The stress is really starting to affect me... stress from the unemployment debacle, infuriating circumstances with withheld wages and state investigations of past employers, not having an income for the first time in 8 years. I have found a way to push the stress out of my mind, and honestly thought that I was in "a good place" emotionally with everything, until the nausea arrived that didn't leave for three weeks. Then the nausea started attacking my chest, my lungs, and I realized that it's a large daily dose of acid reflux. My voice started to squeak from the internal chaos-- to break and crack, and talking made me feel more nauseous. Then my body said ENOUGH, J.Lo style in a martial arts outfit, and retaliated with a truly painful sinus infection.

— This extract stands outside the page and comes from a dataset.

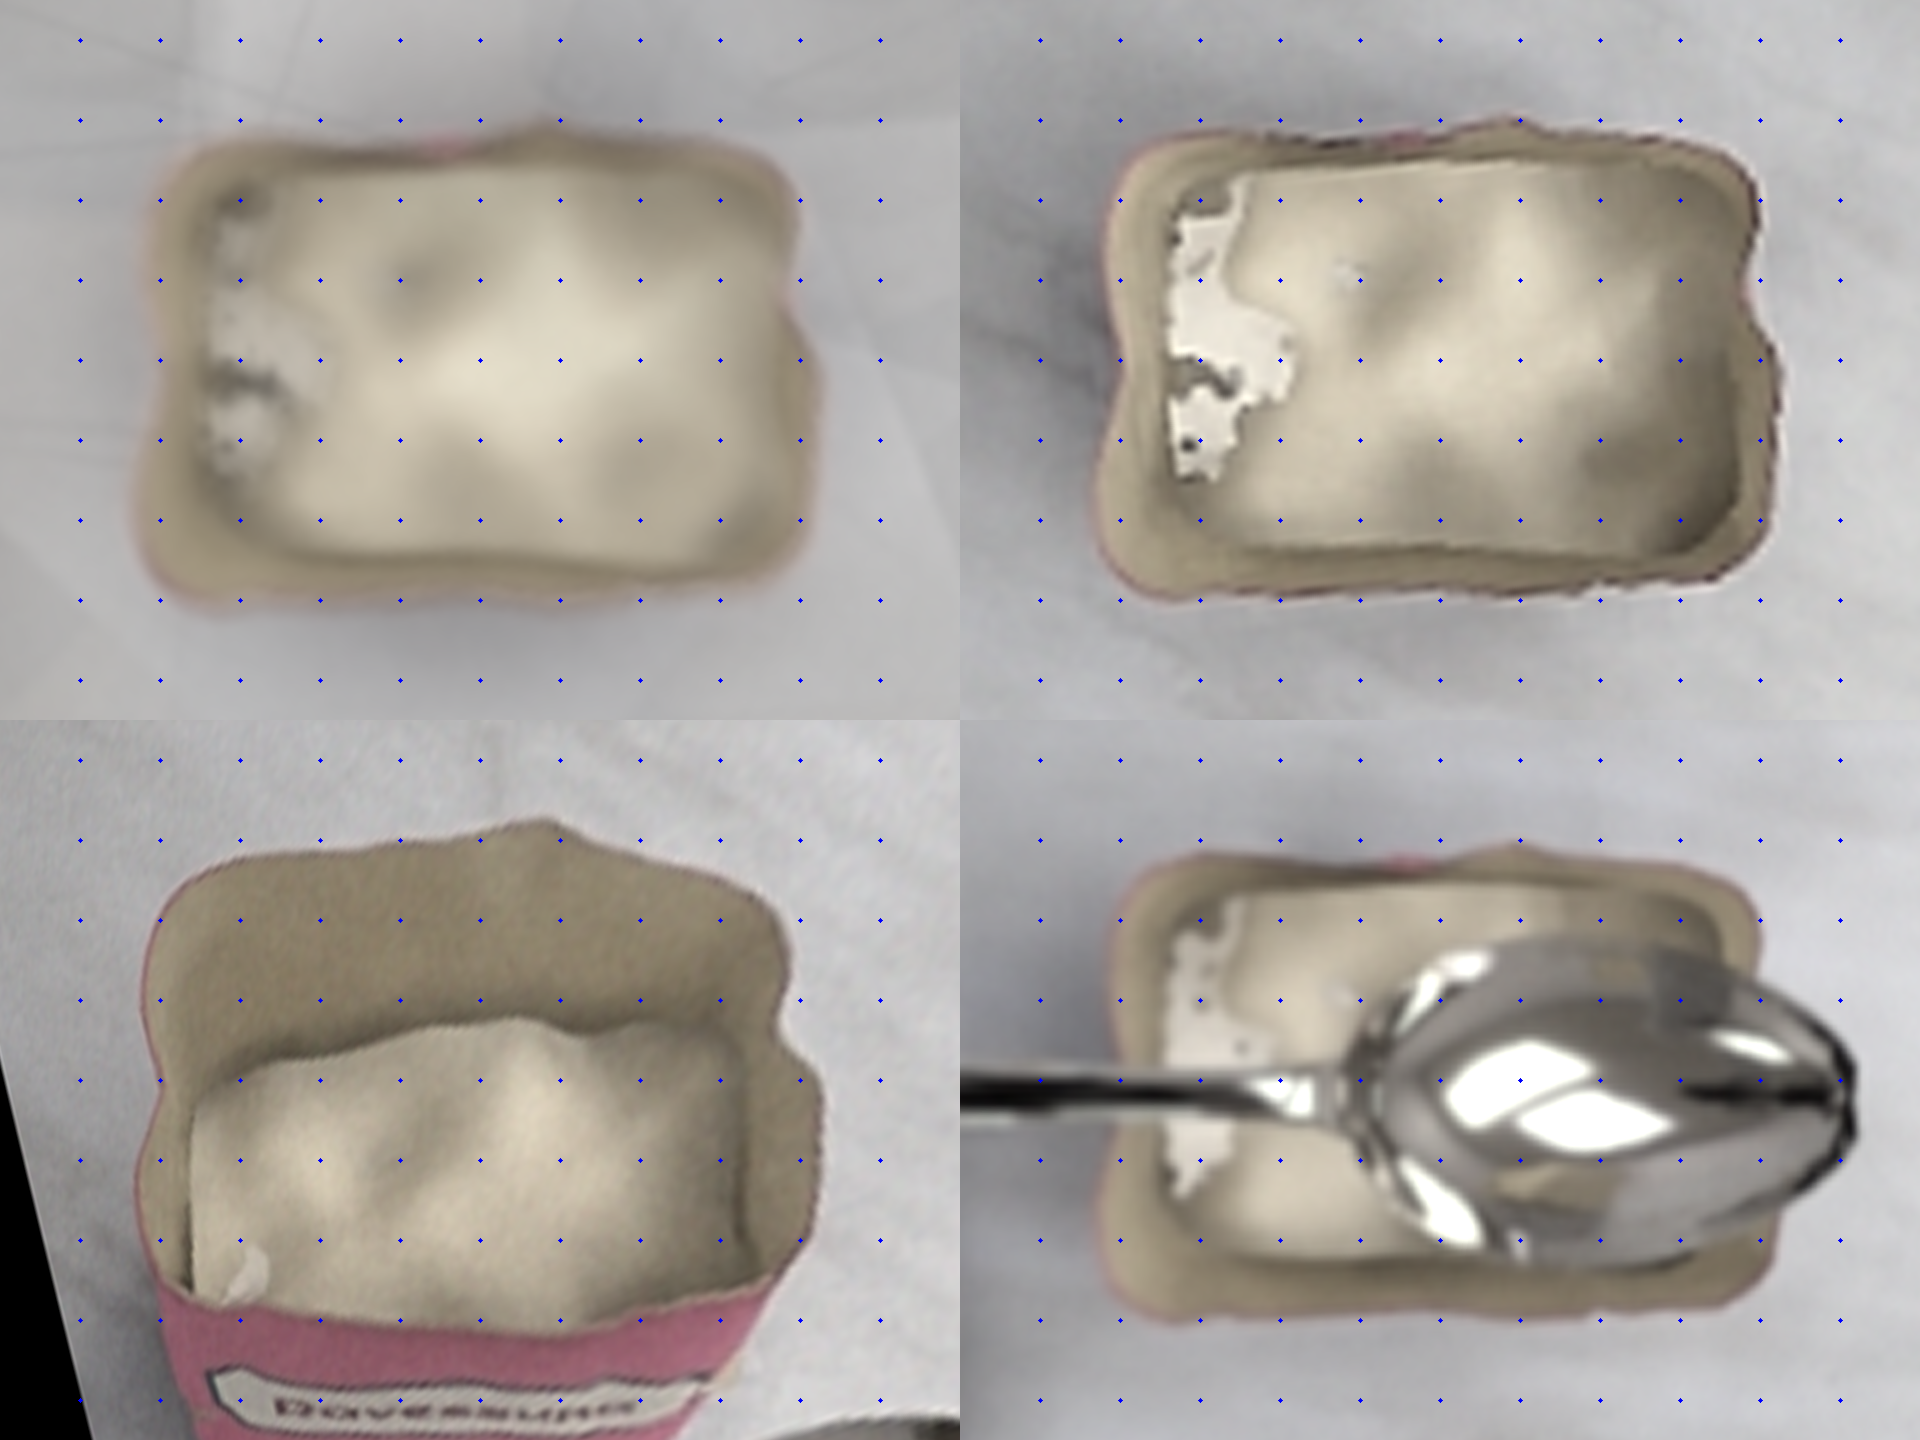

It was enough to knock me on my ass for a few days, to keep me curled up on the couch unable to go too long without pushing a hand or a blanket or a bag of frozen peas over my throbbing sinus cavities or my aching neck. It's pathetic enough to make me feel like a put-upon Glass child, a Salinger story he wouldn't want to publish. It's making me really sit still, and examine what needs to happen. I'm hopeful, I'm scared, I'm new to this, but I'm in a hurry. My confidence has been run over by a herd of reindeer wearing lead boots; I've planted seeds for a new confidence that has no other choice but to bloom in the spring.

Change... I need so much more life experience to gracefully and effortlessly deal with change. It's still clunky for me to maneuver between dramatically different lifestyles... I still make mistakes when trying to negotiate change. It's frustrating, especially because the only way to get more experience is to have even more life-altering changes come along. I'm doing my best.

It's not easy when your feeling of 'center' changes... I'm off-center, and everything from my dreams to my routine has changed. Instead of starting the day at 8am pouring a cup of coffee and talking to Robin while ice melts off the tops of my boots, I start the day alone in my apartment, staring at the cursor on my laptop, wondering if I could trick myself into leaving my silent home for an hour or two. I feel so relieved to not be in a situation that was causing me extreme frustration and sadness, and so freaked out to be staring at a blank page. It's like leaving college all over again, staring at the commencement speakers with a pounding heart and puffy bags under my eyes, slowly realizing that there was no more syllabus in my life. There was no more built-in social network. Just me.

It's my job to find the means and the luck required to turn this new year into a new adventure. With meaning and substance, with gravity and a center. With love, and always, above everything else, with squalor.